Drying Gas Under Water

Online Editor

Pump manufacturer ensures safe glycol injection for natural gas production off the coast of Mozambique

When natural gas is extracted at sea, adverse weather conditions, rough seas and high pressure under water must be taken into account, and the quality of the extracted raw material must be ensured. This can be impaired by underground salt domes in caverns, which can cause the extracted gas to have an increased degree of humidity, in turn hindering later compression. The moisture must be removed by injecting glycol and thus drying the gas. This is necessary in a French mineral oil group’s current project. After acquiring production rights off the north coast of Mozambique, the group has begun preparations for extensive LNG production. Since the offshore units through which the natural gas is produced are not located on a platform but underwater, the glycol is pumped from the coast via pipelines directly to the production sites. Lewa Nikkiso America was commissioned to provide the pumps required for this purpose. It is a subsidiary of German firm Lewa, which is known for its expertise in this field. For the time being, two of a total of seven planned production branches were to be equipped with process diaphragm pumps.

“The biggest challenge in this project is certainly the combination of high back pressure from the production site and the large amount of monoethylene glycol required, which has to be conveyed to the well around the clock.
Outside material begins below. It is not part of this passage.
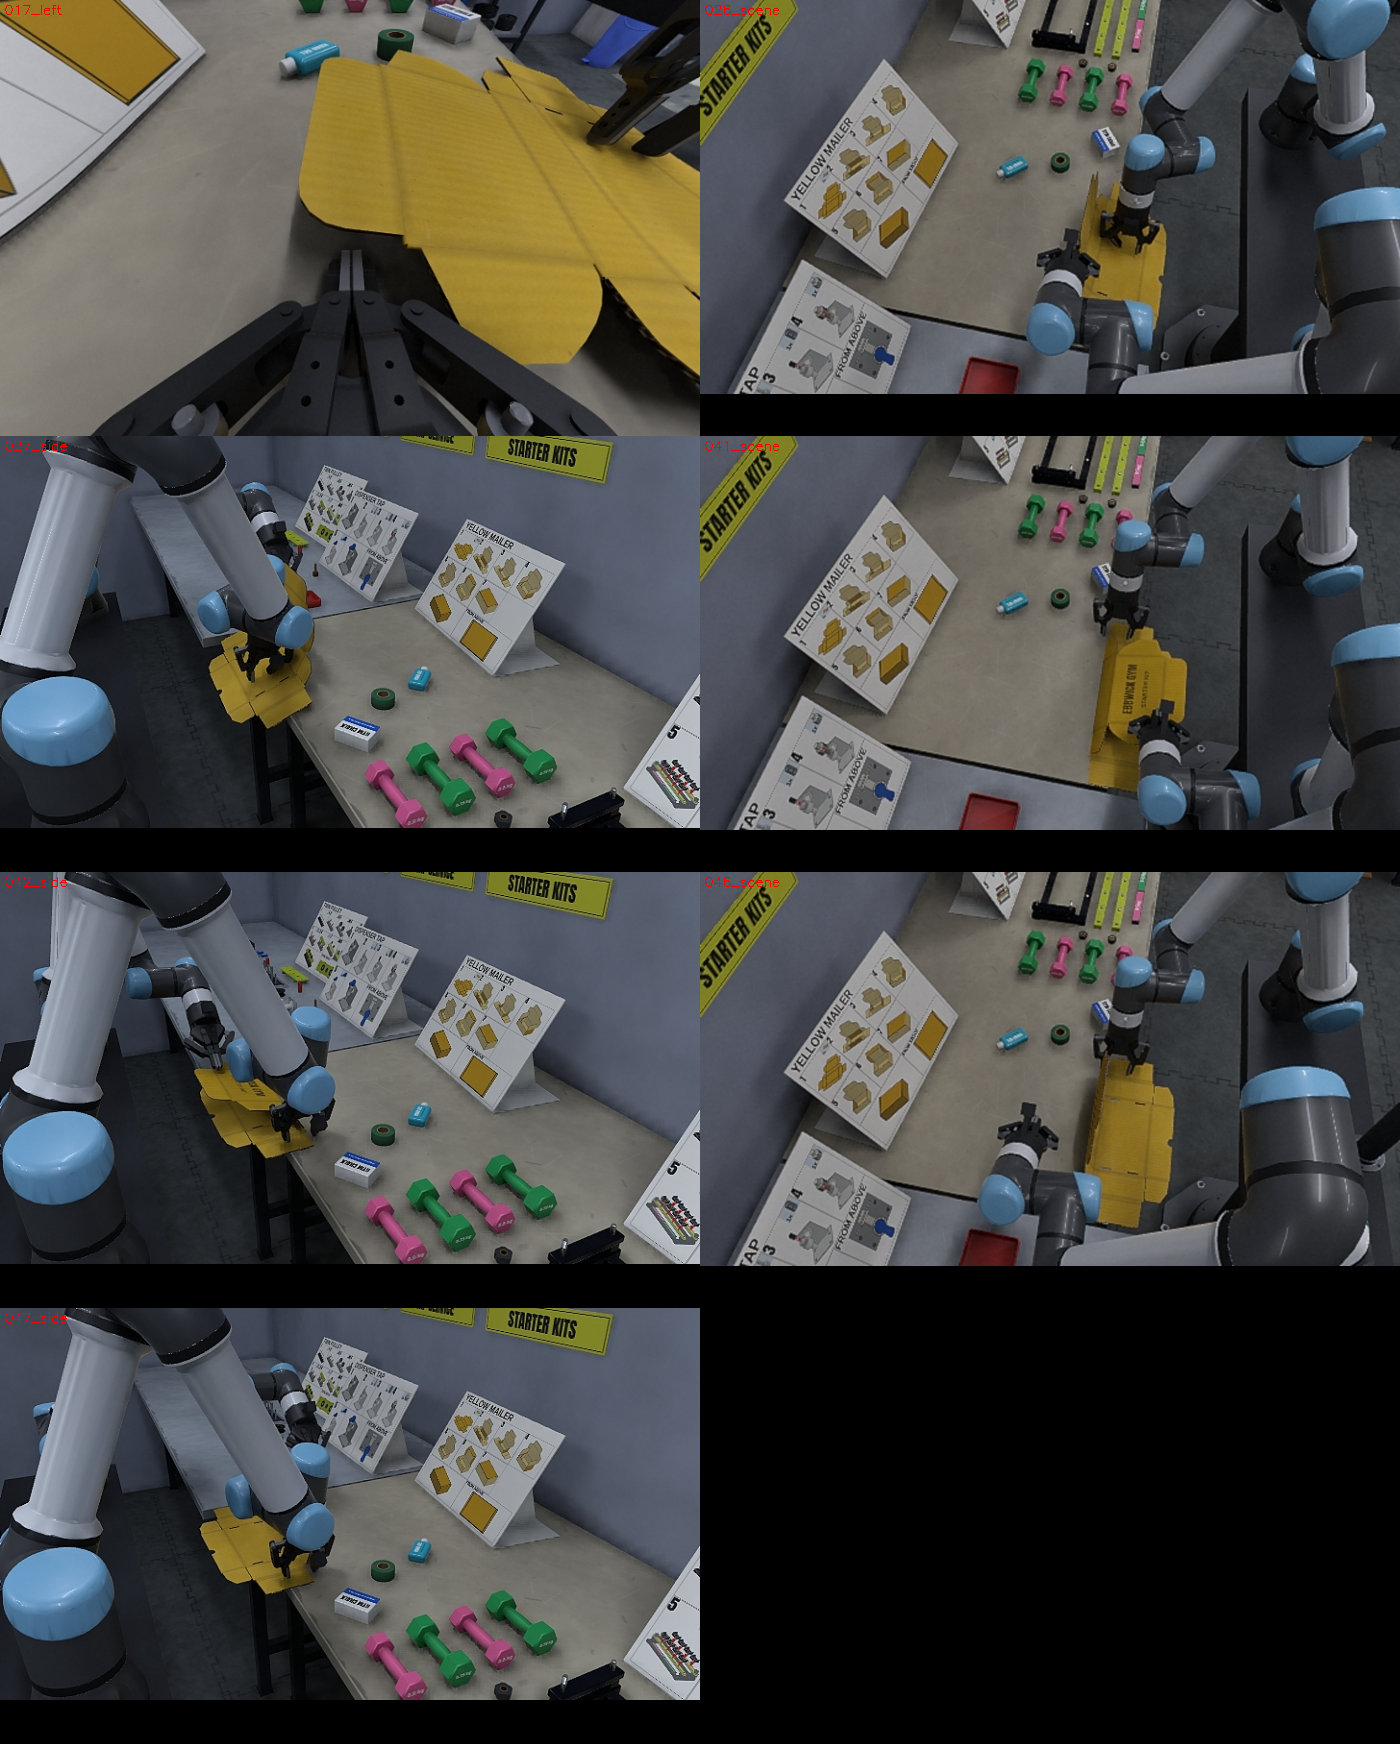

The MEG must be injected continuously despite this pressure,” says Holger Henze at Lewa, which is responsible for manufacturing the pumps at the company’s headquarters in Leonberg, Germany. “At the same time, we have to ensure that the pumps are 100% reliable so that even maintenance does not lead to an interruption in the gas drying process and thus to a costly delay of the entire pumping process. Last but not least, the aggregates should function as economically as possible.”

Impressive Flow Rate

To counter these problems, the team from Lewa decided to use the proven triplex pump with pump heads specially designed for this application. “The G3U variant in combination with the M800 pump head enables a flow rate of 18m3/h per pump, despite the high back pressure of 517 barg,” explains Henze. A total of three pumps will be installed per production branch, with one pump being kept available as a stand-by unit. On the one hand, this results in a flow rate of about 36m3/h MEG and on the other hand, the reserve pump can step in if maintenance work has to be carried out on one of the other pumps. Reliable, constant injection is thus ensured, and interruption of natural gas production is largely excluded.

“The pump heads are special models that can also work with a PTFE sandwich diaphragm, thanks to a diaphragm clamping system designed for high pressures,” says Henze. “Comparable pumps must otherwise be equipped with a metal diaphragm to withstand the high pressure. However, for design reasons, such diaphragms are hardly feasible in the size for the drive unit used in this power class.” At the same time, the pump head takes up less space and is more compact than models with the stiffer metal diaphragm, which would require a much larger diaphragm diameter for the same degree of displacement. This would automatically lead to a larger pump head diameter. To reduce pulsations and avoid vibration-induced damage, resonators are also used to ensure that the medium flows evenly. Like the base plates, they are manufactured at the Lewa Nikkiso Middle East plant in Sharjah (United Arab Emirates). The final assembly, including the piping, will take place in Leonberg.